Obeticholic acid ameliorates sepsis-induced renal mitochondrial damage by inhibiting the NF-κb signaling pathway.

机构信息

Department of Critical Care Medicine, Beijing Friendship Hospital, Capital Medical University, Beijing, China.

Department of Gastroenterology, Beijing Friendship Hospital, Capital Medical University, Beijing, China.

出版信息

Ren Fail. 2024 Dec;46(2):2368090. doi: 10.1080/0886022X.2024.2368090. Epub 2024 Aug 6.

DOI:10.1080/0886022X.2024.2368090
PMID:39108162
原文链接:https://pmc.ncbi.nlm.nih.gov/articles/PMC11308967/
Abstract

Acute kidney injury (AKI), a common complication of sepsis, might be caused by overactivated inflammation, mitochondrial damage, and oxidative stress. However, the mechanisms underlying sepsis-induced AKI (SAKI) have not been fully elucidated, and there is a lack of effective therapies for AKI. To this end, this study aimed to investigate whether obeticholic acid (OCA) has a renoprotective effect on SAKI and to explore its mechanism of action. Through bioinformatics analysis, our study confirmed that the mitochondria might be a critical target for the treatment of SAKI. Thus, a septic rat model was established by cecal ligation puncture (CLP) surgery.
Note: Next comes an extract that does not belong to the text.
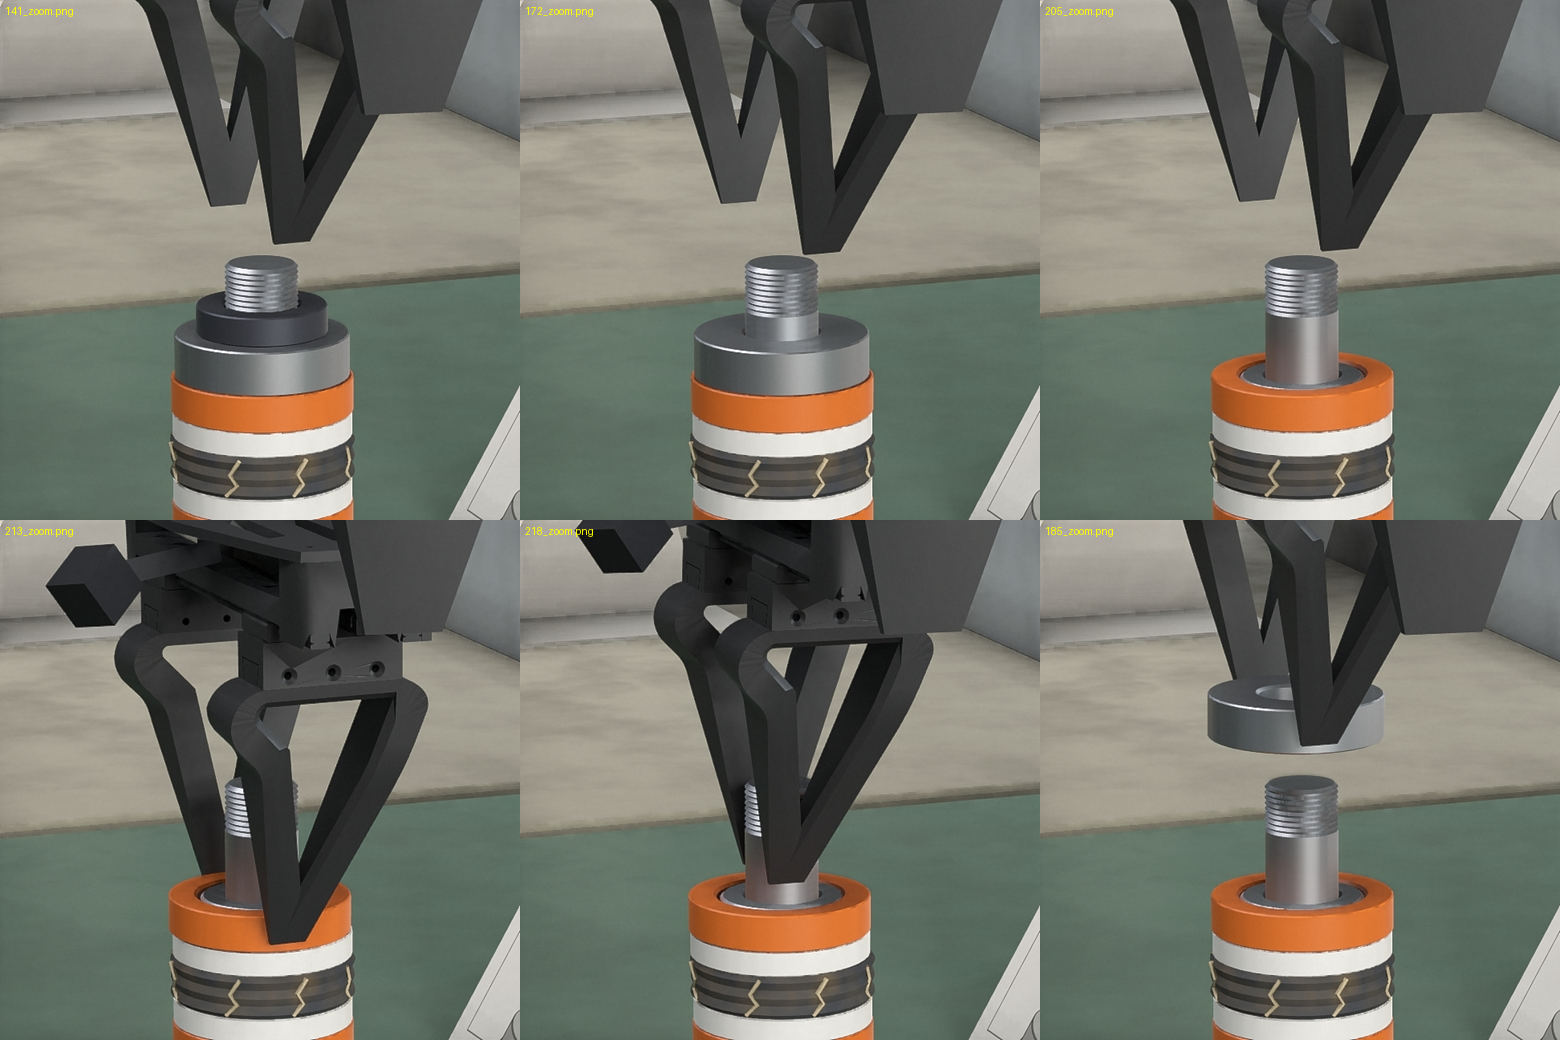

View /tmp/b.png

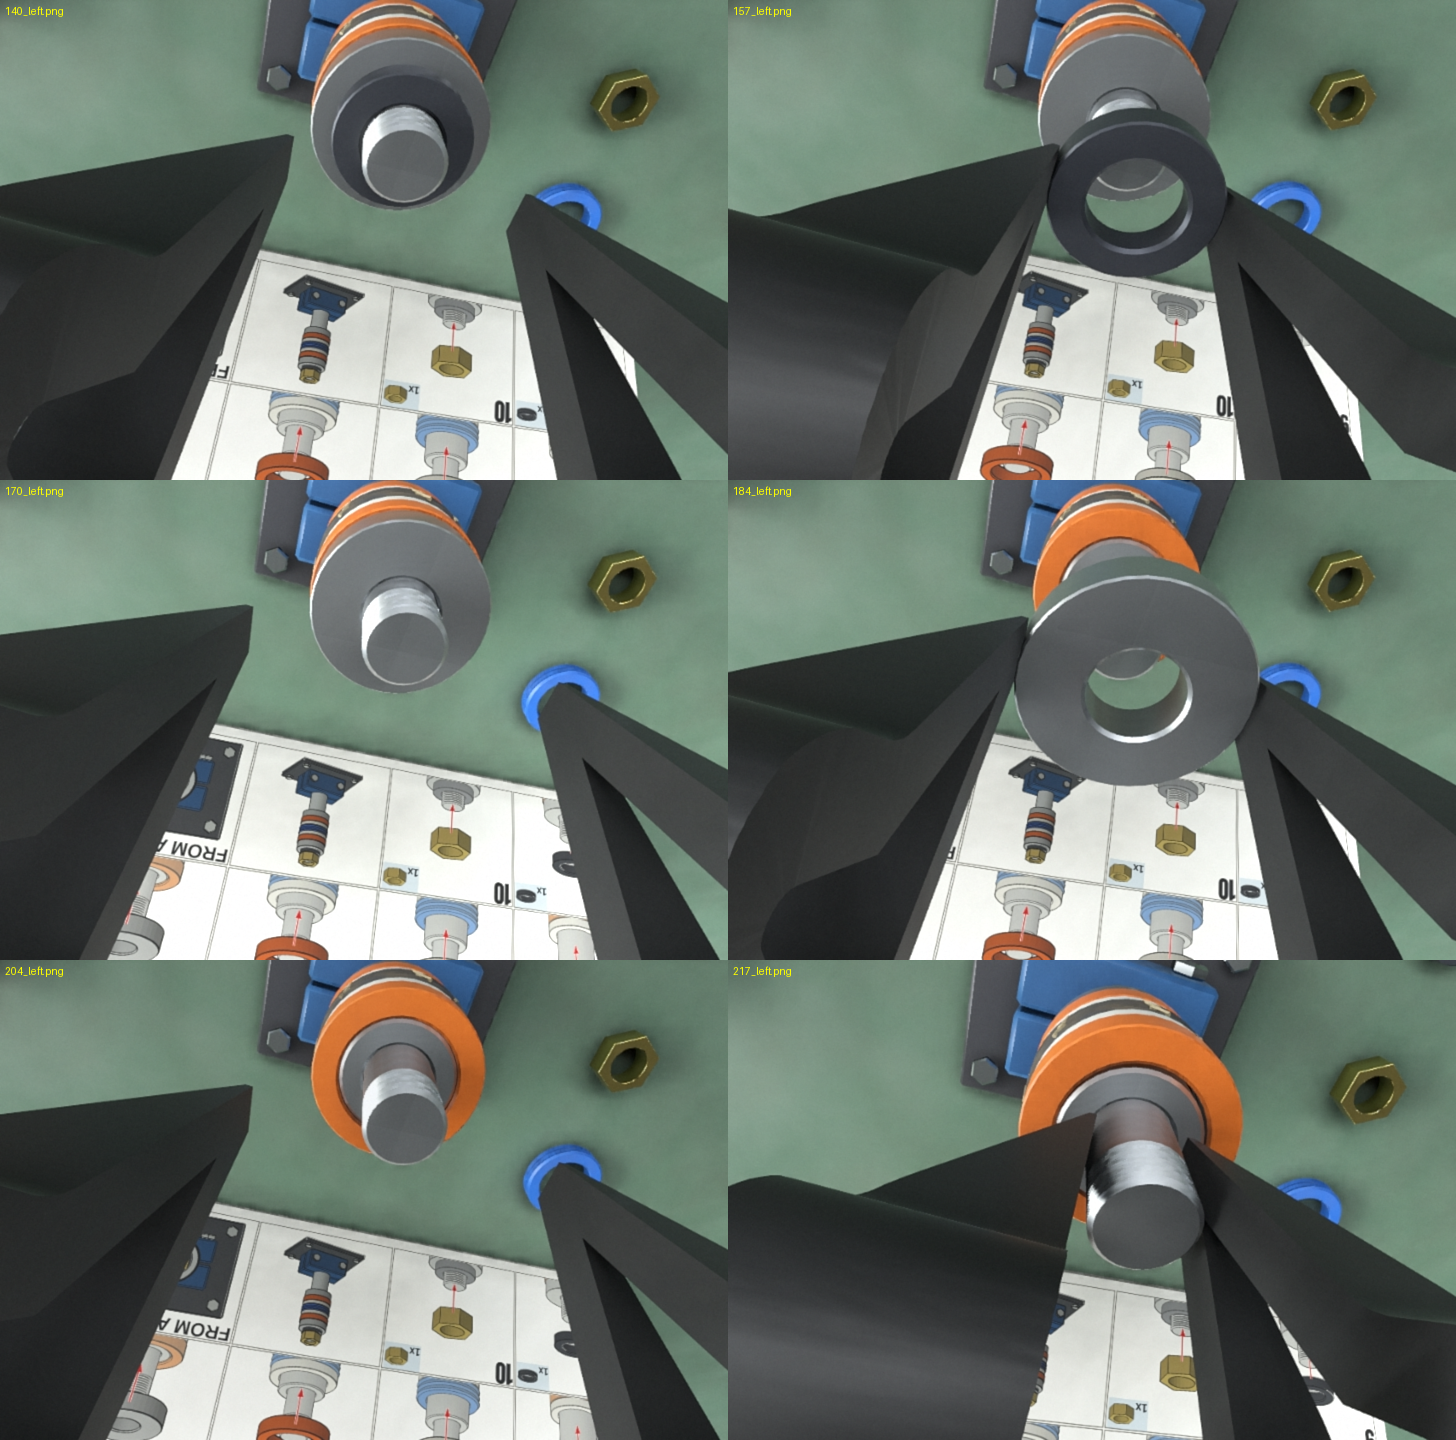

Our results showed an evoked inflammatory response the NF-κB signaling pathway and NLRP3 inflammasome activation in septic rats, which led to mitochondrial damage and oxidative stress. OCA, an Farnesoid X Receptor (FXR) agonist, has shown anti-inflammatory effects in numerous studies. However, the effects of OCA on SAKI remain unclear. In this study, we revealed that pretreatment with OCA can inhibit the inflammatory response by reducing the synthesis of proinflammatory factors (such as IL-1β and NLRP3) blocking NF-κB and alleviating mitochondrial damage and oxidative stress in the septic rat model. Overall, this study provides insight into the excessive inflammation-induced SAKI caused by mitochondrial damage and evidence for the potential use of OCA in SAKI treatment.

摘要

急性肾损伤(AKI)是脓毒症的常见并发症,可能由过度激活的炎症、线粒体损伤和氧化应激引起。然而,脓毒症引起的 AKI(SAKI)的机制尚未完全阐明,并且对于 AKI 缺乏有效的治疗方法。为此,本研究旨在探讨奥贝胆酸(OCA)是否对 SAKI 具有肾保护作用,并探讨其作用机制。通过生物信息学分析,我们的研究证实线粒体可能是治疗 SAKI 的关键靶点。因此,通过盲肠结扎穿孔(CLP)手术建立了脓毒症大鼠模型。我们的结果显示,脓毒症大鼠中存在诱发的炎症反应,NF-κB 信号通路和 NLRP3 炎性体激活,导致线粒体损伤和氧化应激。FXR 激动剂 OCA 在许多研究中表现出抗炎作用。然而,OCA 对 SAKI 的影响尚不清楚。在这项研究中,我们揭示了 OCA 预处理可以通过减少促炎因子(如 IL-1β 和 NLRP3)的合成来抑制炎症反应,阻断 NF-κB 并减轻脓毒症大鼠模型中的线粒体损伤和氧化应激。总的来说,这项研究提供了对由线粒体损伤引起的过度炎症诱导的 SAKI 的深入了解,并为 OCA 在 SAKI 治疗中的潜在用途提供了证据。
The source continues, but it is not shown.